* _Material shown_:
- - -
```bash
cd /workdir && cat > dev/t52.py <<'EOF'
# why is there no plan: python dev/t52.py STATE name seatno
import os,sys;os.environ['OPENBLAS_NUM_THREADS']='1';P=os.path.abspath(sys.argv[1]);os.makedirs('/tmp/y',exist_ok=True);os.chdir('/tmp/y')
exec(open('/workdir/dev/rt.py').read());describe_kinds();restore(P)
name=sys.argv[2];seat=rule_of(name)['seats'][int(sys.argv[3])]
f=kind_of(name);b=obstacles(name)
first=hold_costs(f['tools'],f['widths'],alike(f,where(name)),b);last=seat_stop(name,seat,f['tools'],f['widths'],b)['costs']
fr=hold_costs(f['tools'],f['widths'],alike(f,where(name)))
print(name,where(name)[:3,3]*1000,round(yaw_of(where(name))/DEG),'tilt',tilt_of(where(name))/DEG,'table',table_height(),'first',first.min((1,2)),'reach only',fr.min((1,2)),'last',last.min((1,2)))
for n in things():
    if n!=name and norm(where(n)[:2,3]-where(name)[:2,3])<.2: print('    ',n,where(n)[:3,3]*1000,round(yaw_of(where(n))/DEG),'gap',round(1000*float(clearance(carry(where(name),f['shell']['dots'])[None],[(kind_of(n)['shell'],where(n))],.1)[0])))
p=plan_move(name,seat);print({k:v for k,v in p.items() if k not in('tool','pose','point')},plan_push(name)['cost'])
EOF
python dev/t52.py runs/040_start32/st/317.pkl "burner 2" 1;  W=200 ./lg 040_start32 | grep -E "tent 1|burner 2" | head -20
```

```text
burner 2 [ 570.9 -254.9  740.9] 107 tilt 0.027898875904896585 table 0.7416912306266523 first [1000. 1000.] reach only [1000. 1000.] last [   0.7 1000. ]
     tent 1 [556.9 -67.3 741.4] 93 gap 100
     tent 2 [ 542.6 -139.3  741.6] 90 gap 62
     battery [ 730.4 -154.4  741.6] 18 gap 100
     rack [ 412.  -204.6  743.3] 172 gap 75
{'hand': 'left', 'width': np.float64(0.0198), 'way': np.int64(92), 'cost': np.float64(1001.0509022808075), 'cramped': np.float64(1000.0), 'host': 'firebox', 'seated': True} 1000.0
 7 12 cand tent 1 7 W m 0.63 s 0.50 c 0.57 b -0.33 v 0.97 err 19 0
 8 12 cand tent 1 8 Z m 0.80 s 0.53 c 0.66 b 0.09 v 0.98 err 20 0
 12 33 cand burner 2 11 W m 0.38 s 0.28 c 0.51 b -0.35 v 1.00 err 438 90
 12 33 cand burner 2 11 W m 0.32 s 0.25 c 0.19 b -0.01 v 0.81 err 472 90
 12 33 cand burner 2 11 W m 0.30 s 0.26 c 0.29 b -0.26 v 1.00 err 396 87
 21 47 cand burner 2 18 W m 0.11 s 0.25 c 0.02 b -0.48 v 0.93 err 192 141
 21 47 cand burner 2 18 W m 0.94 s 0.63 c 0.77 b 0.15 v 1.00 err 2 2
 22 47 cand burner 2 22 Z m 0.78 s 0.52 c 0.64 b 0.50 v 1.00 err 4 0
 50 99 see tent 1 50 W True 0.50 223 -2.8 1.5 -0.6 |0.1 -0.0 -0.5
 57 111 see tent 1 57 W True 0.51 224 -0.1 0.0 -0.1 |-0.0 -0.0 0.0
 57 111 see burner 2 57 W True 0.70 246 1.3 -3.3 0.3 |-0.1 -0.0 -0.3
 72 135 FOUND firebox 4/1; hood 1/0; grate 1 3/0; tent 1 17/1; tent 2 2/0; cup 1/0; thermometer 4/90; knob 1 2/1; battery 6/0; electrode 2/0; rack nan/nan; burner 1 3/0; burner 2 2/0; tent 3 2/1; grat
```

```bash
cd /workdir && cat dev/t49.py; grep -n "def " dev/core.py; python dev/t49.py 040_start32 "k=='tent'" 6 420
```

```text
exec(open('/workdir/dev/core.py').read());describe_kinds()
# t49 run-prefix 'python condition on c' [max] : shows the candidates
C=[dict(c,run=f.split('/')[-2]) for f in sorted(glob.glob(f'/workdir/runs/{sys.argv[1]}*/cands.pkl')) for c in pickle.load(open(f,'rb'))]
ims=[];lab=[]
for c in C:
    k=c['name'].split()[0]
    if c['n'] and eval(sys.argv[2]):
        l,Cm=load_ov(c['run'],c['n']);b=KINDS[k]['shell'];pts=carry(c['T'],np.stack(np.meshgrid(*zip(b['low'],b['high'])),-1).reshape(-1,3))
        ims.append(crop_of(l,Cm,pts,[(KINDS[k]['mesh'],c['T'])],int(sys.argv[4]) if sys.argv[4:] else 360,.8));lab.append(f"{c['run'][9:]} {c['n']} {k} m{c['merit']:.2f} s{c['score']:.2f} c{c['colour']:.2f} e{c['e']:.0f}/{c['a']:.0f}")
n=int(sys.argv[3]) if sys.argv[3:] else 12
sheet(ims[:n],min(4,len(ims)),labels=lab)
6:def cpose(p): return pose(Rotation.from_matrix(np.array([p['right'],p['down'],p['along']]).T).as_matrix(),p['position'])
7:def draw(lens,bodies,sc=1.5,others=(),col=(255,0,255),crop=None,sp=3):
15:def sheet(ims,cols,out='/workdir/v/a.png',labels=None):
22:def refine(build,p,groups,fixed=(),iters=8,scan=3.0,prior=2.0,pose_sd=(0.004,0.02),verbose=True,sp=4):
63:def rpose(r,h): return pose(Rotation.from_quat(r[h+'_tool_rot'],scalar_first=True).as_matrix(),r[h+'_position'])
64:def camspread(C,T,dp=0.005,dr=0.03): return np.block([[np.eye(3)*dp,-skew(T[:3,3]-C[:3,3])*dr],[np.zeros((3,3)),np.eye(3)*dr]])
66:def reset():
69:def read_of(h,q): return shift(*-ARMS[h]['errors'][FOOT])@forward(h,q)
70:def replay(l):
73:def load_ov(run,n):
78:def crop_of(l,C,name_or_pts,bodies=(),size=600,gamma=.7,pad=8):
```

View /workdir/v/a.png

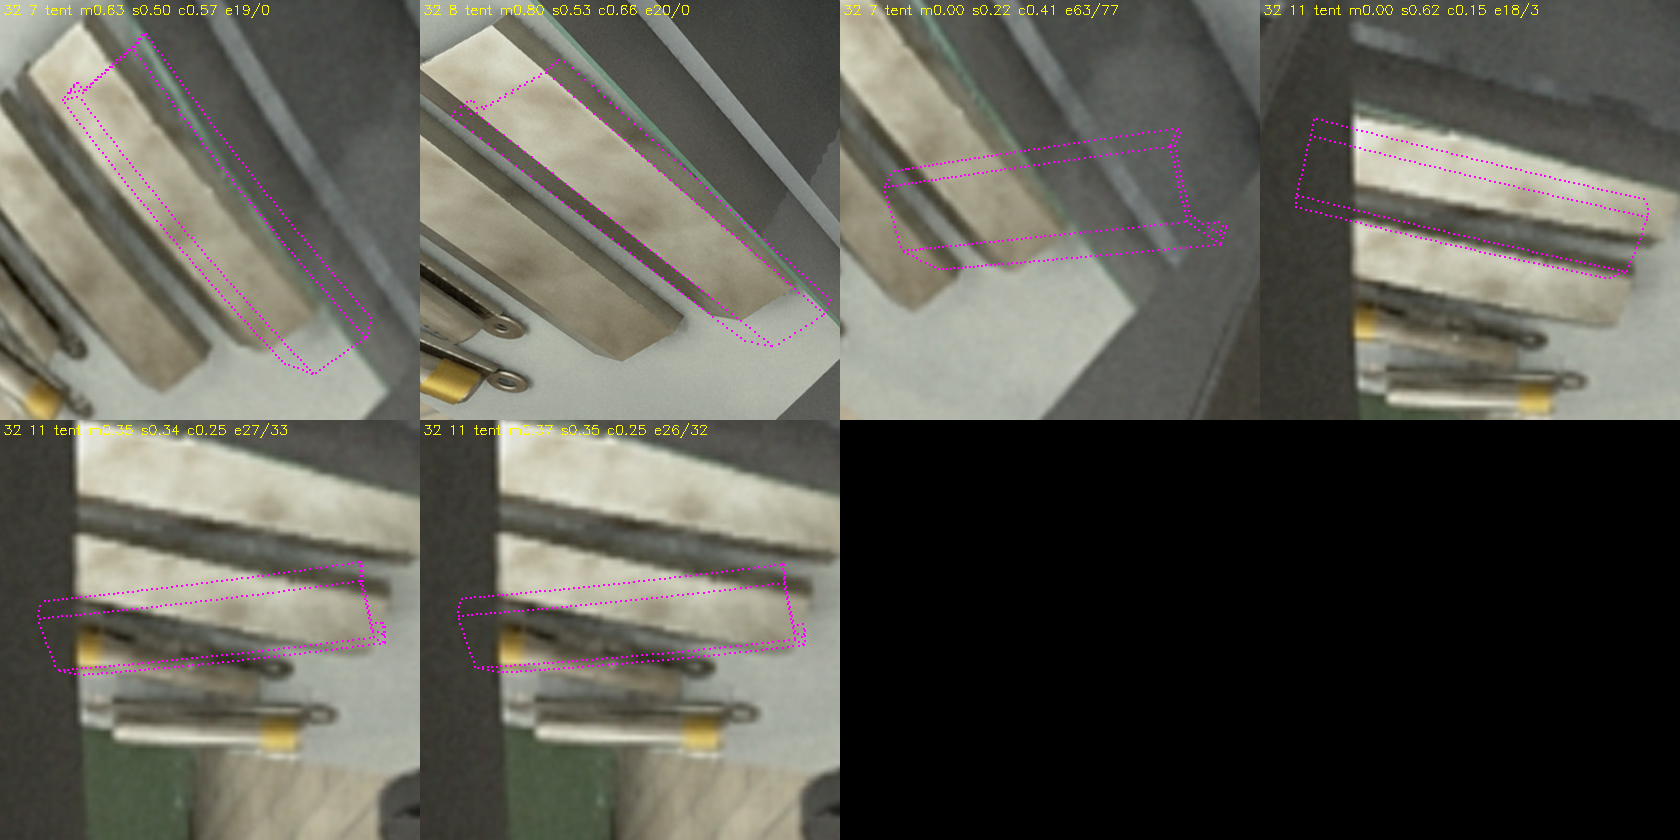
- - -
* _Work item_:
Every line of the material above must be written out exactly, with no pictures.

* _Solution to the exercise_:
```bash
cd /workdir && cat > dev/t52.py <<'EOF'
# why is there no plan: python dev/t52.py STATE name seatno
import os,sys;os.environ['OPENBLAS_NUM_THREADS']='1';P=os.path.abspath(sys.argv[1]);os.makedirs('/tmp/y',exist_ok=True);os.chdir('/tmp/y')
exec(open('/workdir/dev/rt.py').read());describe_kinds();restore(P)
name=sys.argv[2];seat=rule_of(name)['seats'][int(sys.argv[3])]
f=kind_of(name);b=obstacles(name)
first=hold_costs(f['tools'],f['widths'],alike(f,where(name)),b);last=seat_stop(name,seat,f['tools'],f['widths'],b)['costs']
fr=hold_costs(f['tools'],f['widths'],alike(f,where(name)))
print(name,where(name)[:3,3]*1000,round(yaw_of(where(name))/DEG),'tilt',tilt_of(where(name))/DEG,'table',table_height(),'first',first.min((1,2)),'reach only',fr.min((1,2)),'last',last.min((1,2)))
for n in things():
    if n!=name and norm(where(n)[:2,3]-where(name)[:2,3])<.2: print('    ',n,where(n)[:3,3]*1000,round(yaw_of(where(n))/DEG),'gap',round(1000*float(clearance(carry(where(name),f['shell']['dots'])[None],[(kind_of(n)['shell'],where(n))],.1)[0])))
p=plan_move(name,seat);print({k:v for k,v in p.items() if k not in('tool','pose','point')},plan_push(name)['cost'])
EOF
python dev/t52.py runs/040_start32/st/317.pkl "burner 2" 1;  W=200 ./lg 040_start32 | grep -E "tent 1|burner 2" | head -20
```

```text
burner 2 [ 570.9 -254.9  740.9] 107 tilt 0.027898875904896585 table 0.7416912306266523 first [1000. 1000.] reach only [1000. 1000.] last [   0.7 1000. ]
     tent 1 [556.9 -67.3 741.4] 93 gap 100
     tent 2 [ 542.6 -139.3  741.6] 90 gap 62
     battery [ 730.4 -154.4  741.6] 18 gap 100
     rack [ 412.  -204.6  743.3] 172 gap 75
{'hand': 'left', 'width': np.float64(0.0198), 'way': np.int64(92), 'cost': np.float64(1001.0509022808075), 'cramped': np.float64(1000.0), 'host': 'firebox', 'seated': True} 1000.0
 7 12 cand tent 1 7 W m 0.63 s 0.50 c 0.57 b -0.33 v 0.97 err 19 0
 8 12 cand tent 1 8 Z m 0.80 s 0.53 c 0.66 b 0.09 v 0.98 err 20 0
 12 33 cand burner 2 11 W m 0.38 s 0.28 c 0.51 b -0.35 v 1.00 err 438 90
 12 33 cand burner 2 11 W m 0.32 s 0.25 c 0.19 b -0.01 v 0.81 err 472 90
 12 33 cand burner 2 11 W m 0.30 s 0.26 c 0.29 b -0.26 v 1.00 err 396 87
 21 47 cand burner 2 18 W m 0.11 s 0.25 c 0.02 b -0.48 v 0.93 err 192 141
 21 47 cand burner 2 18 W m 0.94 s 0.63 c 0.77 b 0.15 v 1.00 err 2 2
 22 47 cand burner 2 22 Z m 0.78 s 0.52 c 0.64 b 0.50 v 1.00 err 4 0
 50 99 see tent 1 50 W True 0.50 223 -2.8 1.5 -0.6 |0.1 -0.0 -0.5
 57 111 see tent 1 57 W True 0.51 224 -0.1 0.0 -0.1 |-0.0 -0.0 0.0
 57 111 see burner 2 57 W True 0.70 246 1.3 -3.3 0.3 |-0.1 -0.0 -0.3
 72 135 FOUND firebox 4/1; hood 1/0; grate 1 3/0; tent 1 17/1; tent 2 2/0; cup 1/0; thermometer 4/90; knob 1 2/1; battery 6/0; electrode 2/0; rack nan/nan; burner 1 3/0; burner 2 2/0; tent 3 2/1; grat
```

```bash
cd /workdir && cat dev/t49.py; grep -n "def " dev/core.py; python dev/t49.py 040_start32 "k=='tent'" 6 420
```

```text
exec(open('/workdir/dev/core.py').read());describe_kinds()
# t49 run-prefix 'python condition on c' [max] : shows the candidates
C=[dict(c,run=f.split('/')[-2]) for f in sorted(glob.glob(f'/workdir/runs/{sys.argv[1]}*/cands.pkl')) for c in pickle.load(open(f,'rb'))]
ims=[];lab=[]
for c in C:
    k=c['name'].split()[0]
    if c['n'] and eval(sys.argv[2]):
        l,Cm=load_ov(c['run'],c['n']);b=KINDS[k]['shell'];pts=carry(c['T'],np.stack(np.meshgrid(*zip(b['low'],b['high'])),-1).reshape(-1,3))
        ims.append(crop_of(l,Cm,pts,[(KINDS[k]['mesh'],c['T'])],int(sys.argv[4]) if sys.argv[4:] else 360,.8));lab.append(f"{c['run'][9:]} {c['n']} {k} m{c['merit']:.2f} s{c['score']:.2f} c{c['colour']:.2f} e{c['e']:.0f}/{c['a']:.0f}")
n=int(sys.argv[3]) if sys.argv[3:] else 12
sheet(ims[:n],min(4,len(ims)),labels=lab)
6:def cpose(p): return pose(Rotation.from_matrix(np.array([p['right'],p['down'],p['along']]).T).as_matrix(),p['position'])
7:def draw(lens,bodies,sc=1.5,others=(),col=(255,0,255),crop=None,sp=3):
15:def sheet(ims,cols,out='/workdir/v/a.png',labels=None):
22:def refine(build,p,groups,fixed=(),iters=8,scan=3.0,prior=2.0,pose_sd=(0.004,0.02),verbose=True,sp=4):
63:def rpose(r,h): return pose(Rotation.from_quat(r[h+'_tool_rot'],scalar_first=True).as_matrix(),r[h+'_position'])
64:def camspread(C,T,dp=0.005,dr=0.03): return np.block([[np.eye(3)*dp,-skew(T[:3,3]-C[:3,3])*dr],[np.zeros((3,3)),np.eye(3)*dr]])
66:def reset():
69:def read_of(h,q): return shift(*-ARMS[h]['errors'][FOOT])@forward(h,q)
70:def replay(l):
73:def load_ov(run,n):
78:def crop_of(l,C,name_or_pts,bodies=(),size=600,gamma=.7,pad=8):
```

View /workdir/v/a.png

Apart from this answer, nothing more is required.